Shall Chinese and Indian EB-2 Applicants Have to Wait 9 Years for a Green Card?
Joe Jian Zhou, Attorney at Law
On June 9th the Department of State (DOS) announced the Visa Bulletin for July 2009. The new cut-off date for China-born EB-2 applicants was set back to January 1st, 2000, joining India born EB-2 applicants in a wave of significant retrogression. This is a great shock to Chinese EB-2 applicants, and many EB-2 applicants are in a state of panic, hopelessness, and disappointment. Does the newly announced cut-off date really mean that a China-born EB-2 applicant has to wait for more than 9 years before receiving a green card? Fortunately, this 9 year wait time is unlikely; we are confident that we will see significant forward movement of the EB-2 category cut-off date for China and India in the October 2009 Visa Bulletin.
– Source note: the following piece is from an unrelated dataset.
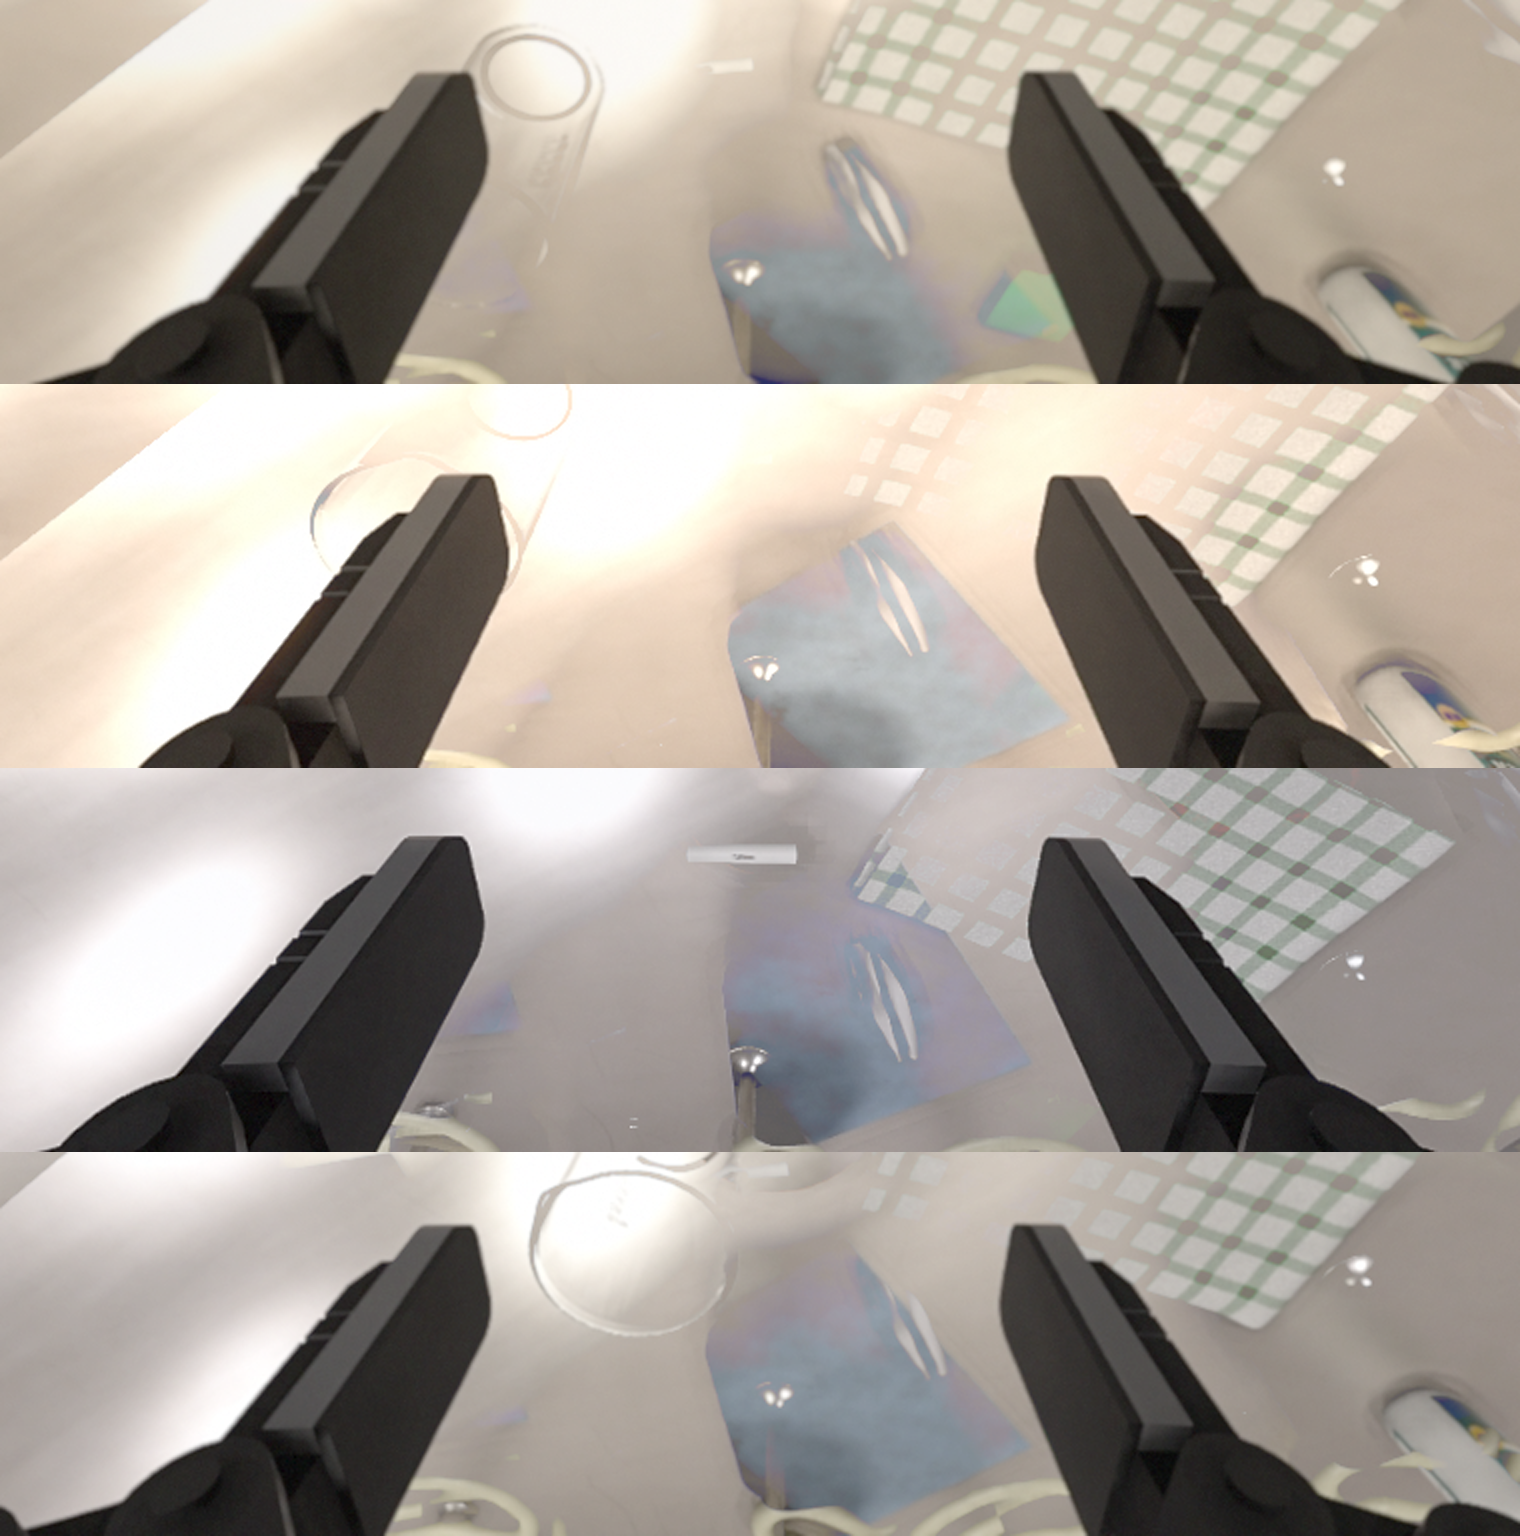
As many employment-based immigration applicants are familiar with, DOS sets visa number cut-off dates every month for each category. The visa number cut-off date determines whether an immigration visa is available to an applicant within a specific category. Only if your priority date (the date that your I-140 or PERM was first filed) is on or prior to the announced cut-off date, do you have the eligibility to receive an immigration visa: meaning, you can file an I-485 adjustment of status and may receive I-485 approval (green card) when it is processed. Though the EB-2 visa number is current worldwide, due to the statutory, no more than 7% per-country allocation restriction, the overwhelming oversubscriptions of China and India born aliens in the EB-2 category have resulted in these two countries having long visa number backlogs.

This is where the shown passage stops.